After the couple separated, Lauren would go to the East Coast for the summers to spend time with Champ.
“He would hook up a two-horse trailer behind the motor home. I had a small pony and a junior jumper and we’d travel all over the east coast together. He groomed for me and polished my boots; we just had a great time.”
Champ went on to racehorses, training them and preparing them for sale when he worked for Fasig-Tipton. He also was on the ground floor of the Saudi Equestrian Federation as it got started, helping build their stables.
“He was a really keen horseman,” Lauren observed.
“He’s going to leave a hole, for sure. You think you’re prepared, but it’s something I haven’t really navigated yet.”
Although he and Linda were divorced, she was his caretaker for the last 20 years.

Linda, Champ and Lauren Hough. (Photo courtesy Lauren Hough)
Champ was inducted into the National Show Hunter Hall of Fame. Jimmy Lee, the president of that organization, recalled him as “a great horseman. He had a vast knowledge of all aspects of the horse. He could condition and present a horse, as well as anyone I’ve ever known.”
Jimmy called Champ, “an amazing showman who set the standard for doing it the right way and a credit to our sport. He was a master at presentation, whether in the show ring or at the sales. He was kind enough to share his knowledge about the horse and about showing with me. Needless, to say I always took his advice.”
Sharon Stewart-Wells met Champ when she was about 13 and he and her father were at the Camp Pendleton Marine Base.

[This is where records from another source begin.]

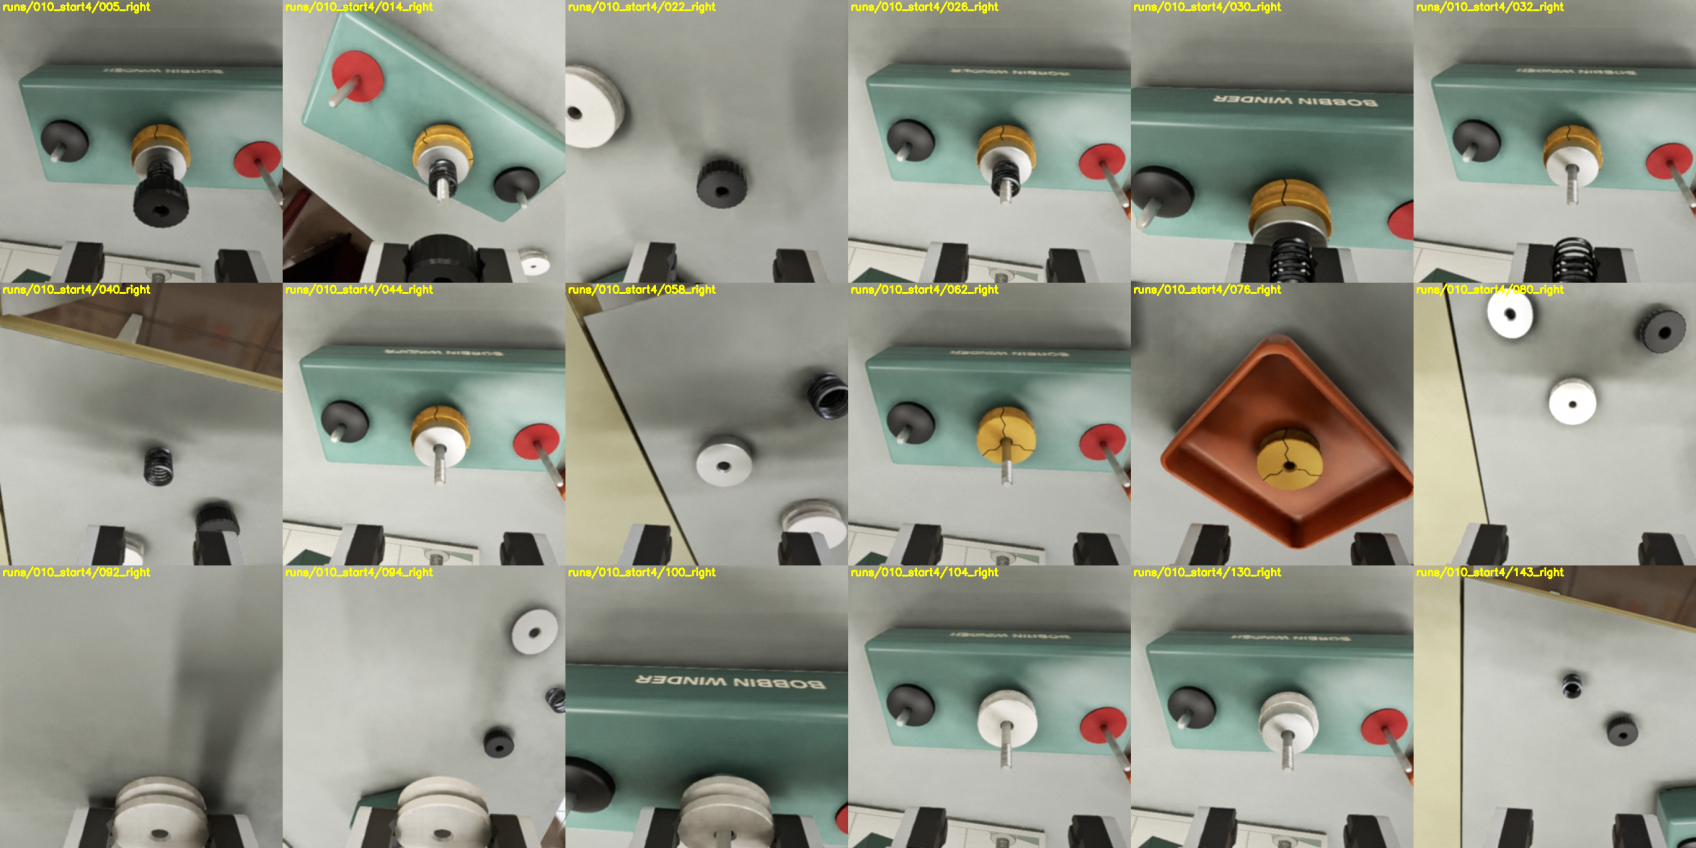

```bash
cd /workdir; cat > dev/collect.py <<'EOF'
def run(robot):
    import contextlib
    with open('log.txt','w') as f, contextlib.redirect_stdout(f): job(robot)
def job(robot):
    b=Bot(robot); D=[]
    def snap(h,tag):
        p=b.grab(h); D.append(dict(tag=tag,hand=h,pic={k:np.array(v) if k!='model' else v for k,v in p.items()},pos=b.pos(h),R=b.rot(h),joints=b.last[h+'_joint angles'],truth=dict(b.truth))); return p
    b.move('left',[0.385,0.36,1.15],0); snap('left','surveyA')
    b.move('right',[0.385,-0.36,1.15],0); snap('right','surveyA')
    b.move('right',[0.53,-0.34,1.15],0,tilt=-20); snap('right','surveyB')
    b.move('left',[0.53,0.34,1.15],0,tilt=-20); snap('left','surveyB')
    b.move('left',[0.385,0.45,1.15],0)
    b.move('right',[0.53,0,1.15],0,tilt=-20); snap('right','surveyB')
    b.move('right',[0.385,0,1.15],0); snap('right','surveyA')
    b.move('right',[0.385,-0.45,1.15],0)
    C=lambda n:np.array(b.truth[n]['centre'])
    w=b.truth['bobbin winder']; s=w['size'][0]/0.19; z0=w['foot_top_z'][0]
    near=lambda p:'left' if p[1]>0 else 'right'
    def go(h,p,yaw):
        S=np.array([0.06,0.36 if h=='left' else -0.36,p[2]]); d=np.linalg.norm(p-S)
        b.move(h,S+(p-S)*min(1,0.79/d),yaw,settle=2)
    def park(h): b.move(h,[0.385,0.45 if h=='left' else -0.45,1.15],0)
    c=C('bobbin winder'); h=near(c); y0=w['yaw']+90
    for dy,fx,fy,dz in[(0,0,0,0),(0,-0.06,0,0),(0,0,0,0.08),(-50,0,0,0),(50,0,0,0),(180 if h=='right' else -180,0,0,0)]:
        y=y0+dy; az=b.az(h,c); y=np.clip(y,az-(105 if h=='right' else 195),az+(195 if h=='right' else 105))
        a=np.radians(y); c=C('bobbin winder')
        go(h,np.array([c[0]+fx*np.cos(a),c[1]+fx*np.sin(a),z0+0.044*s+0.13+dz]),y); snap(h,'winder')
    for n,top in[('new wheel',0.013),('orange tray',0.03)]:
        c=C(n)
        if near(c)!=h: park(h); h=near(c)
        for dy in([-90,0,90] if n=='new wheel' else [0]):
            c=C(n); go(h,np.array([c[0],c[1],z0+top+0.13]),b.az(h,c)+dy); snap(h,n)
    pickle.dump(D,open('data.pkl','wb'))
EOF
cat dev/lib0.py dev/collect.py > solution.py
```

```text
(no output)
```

“Every year, there was a big rodeo at Camp Pendleton and Champ put on an exhibition of jumping a horse around a course that he had set up. I told my mother that I wanted to do that. She took me to the base stables and Champ taught me to jump by jumping the picnic tables at the rodeo grounds,” she remembered.
In addition to Linda and Lauren, Champ is survived by another daughter, Cindy Brooks.
A celebration of Champ’s life will be held on Monday, April 3 from 4-6 p.m. at the Wanderers Club in Wellington, Fla.
Everyone is welcome. Those wishing to make a contribution in memory of Champ may donate to the U.S. Equestrian Team Foundation.